Consistent with the Fed’s assessment that the labor market continues to strengthen, the median projection for the unemployment rate dropped to 3.9% for both 2018 and 2019. The “longer run” median projection remained at 4.6%.

The median projections for core personal consumption expenditures—the Fed’s preferred measure of inflation—were completely unchanged from September’s meeting at 1.9% for 2018 and 2.0% for both 2019 and 2020.

Market reaction

Treasury yields fell after the FOMC statement and updated economic projections were released, likely due to the fact that the median projection for next year’s federal funds rate range was unchanged at 2.125%.

It was initially thought that any updated growth projections would also come with increased projections for more rate hikes. The market appeared a bit disappointed that the 2018 projection of three hikes was left unchanged.

Keep in mind that Treasury yields had already risen significantly over the weeks leading up to the meeting in anticipation of the hike.
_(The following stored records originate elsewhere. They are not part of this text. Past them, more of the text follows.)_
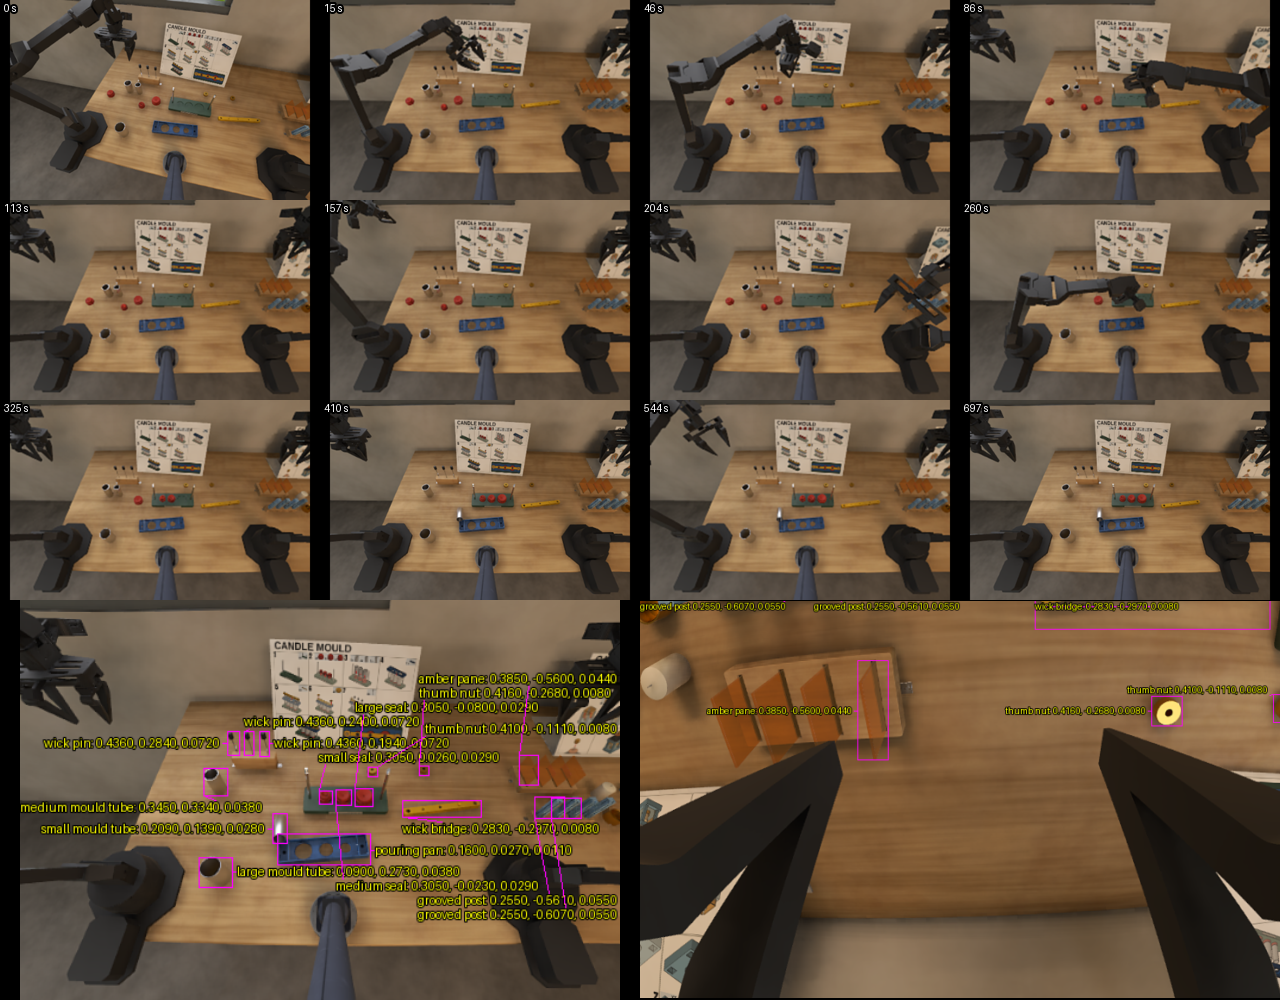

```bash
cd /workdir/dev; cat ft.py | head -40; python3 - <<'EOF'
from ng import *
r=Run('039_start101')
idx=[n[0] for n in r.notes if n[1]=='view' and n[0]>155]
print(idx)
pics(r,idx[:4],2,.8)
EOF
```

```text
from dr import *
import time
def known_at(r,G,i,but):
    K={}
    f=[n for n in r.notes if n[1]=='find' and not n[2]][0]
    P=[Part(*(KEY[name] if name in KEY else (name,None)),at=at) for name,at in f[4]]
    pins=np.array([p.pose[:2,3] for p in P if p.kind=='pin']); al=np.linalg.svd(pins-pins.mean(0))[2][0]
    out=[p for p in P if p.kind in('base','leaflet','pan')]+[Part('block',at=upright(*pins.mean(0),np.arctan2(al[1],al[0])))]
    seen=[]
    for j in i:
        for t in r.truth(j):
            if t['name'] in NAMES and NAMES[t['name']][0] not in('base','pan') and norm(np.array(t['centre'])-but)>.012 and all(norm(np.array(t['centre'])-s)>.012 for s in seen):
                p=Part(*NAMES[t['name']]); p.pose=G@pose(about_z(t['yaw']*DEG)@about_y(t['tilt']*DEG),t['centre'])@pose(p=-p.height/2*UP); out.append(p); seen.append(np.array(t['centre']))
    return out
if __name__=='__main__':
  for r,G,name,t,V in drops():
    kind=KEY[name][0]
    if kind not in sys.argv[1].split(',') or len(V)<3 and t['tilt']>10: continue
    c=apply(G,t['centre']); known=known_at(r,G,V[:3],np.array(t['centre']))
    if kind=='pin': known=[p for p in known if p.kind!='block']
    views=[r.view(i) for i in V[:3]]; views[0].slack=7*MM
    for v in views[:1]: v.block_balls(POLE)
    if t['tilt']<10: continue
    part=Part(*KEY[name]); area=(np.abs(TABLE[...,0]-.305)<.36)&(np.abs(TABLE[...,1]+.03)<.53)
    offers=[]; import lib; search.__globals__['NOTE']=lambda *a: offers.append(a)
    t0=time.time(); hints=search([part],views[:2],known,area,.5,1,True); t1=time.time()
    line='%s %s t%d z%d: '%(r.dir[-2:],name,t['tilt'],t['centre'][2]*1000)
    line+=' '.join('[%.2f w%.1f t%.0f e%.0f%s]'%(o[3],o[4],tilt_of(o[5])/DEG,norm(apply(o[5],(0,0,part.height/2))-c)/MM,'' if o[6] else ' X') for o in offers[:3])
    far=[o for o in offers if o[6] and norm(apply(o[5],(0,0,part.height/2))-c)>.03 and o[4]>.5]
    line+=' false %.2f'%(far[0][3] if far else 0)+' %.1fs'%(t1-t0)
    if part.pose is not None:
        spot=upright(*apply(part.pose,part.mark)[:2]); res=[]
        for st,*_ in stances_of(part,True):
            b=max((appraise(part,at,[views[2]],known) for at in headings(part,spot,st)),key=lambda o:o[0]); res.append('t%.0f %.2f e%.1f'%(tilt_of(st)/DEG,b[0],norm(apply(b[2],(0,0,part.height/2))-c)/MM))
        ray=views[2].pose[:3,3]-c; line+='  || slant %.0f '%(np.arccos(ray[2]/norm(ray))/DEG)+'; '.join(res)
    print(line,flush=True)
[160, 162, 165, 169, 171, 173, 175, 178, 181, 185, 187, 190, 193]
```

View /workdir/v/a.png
Two- and five-year Treasury yields had risen by more than a half of a percentage point since early September, so even with the post-meeting decline, short- and intermediate-term Treasury yields remain at their highest levels in years.

What investors can do now

Although we do expect the Fed to continue gradually boosting its benchmark interest rate range next year, we don’t think fixed income investors should rush to the exits. The Fed’s influence is greatest on rates at the short end of the yield curve—the effect of interest rate changes on long-term yields isn’t as big.

That’s why bond yields don’t all rise in lockstep following a Fed rate hike. Longer-term bond yields are affected most strongly by expectations for growth and inflation, along with global supply/demand dynamics. Over time, rising inflation expectations tend to push long-term prices down and yields higher—until rate hikes begin to slow economic growth and reduce inflation expectations.

And even in a rising-rate environment, fixed income investments can still provide positive total returns, due to the predictability of the income stream. The Bloomberg Barclays U.S. Aggregate Bond Index posted total returns of 3.3% for the year through Dec. 12, despite the Fed hiking rates two times (as well as the market anticipating today’s hike) and beginning its balance sheet reduction process.

Holding high-quality bonds offers other important benefits, as well, such as diversification from stocks and generally lower volatility. Over the long run, bond holdings can allow you to take risk in other parts of your portfolio, by potentially holding up when stock prices fall. Higher rates can also lead to opportunities for investors looking for higher yields.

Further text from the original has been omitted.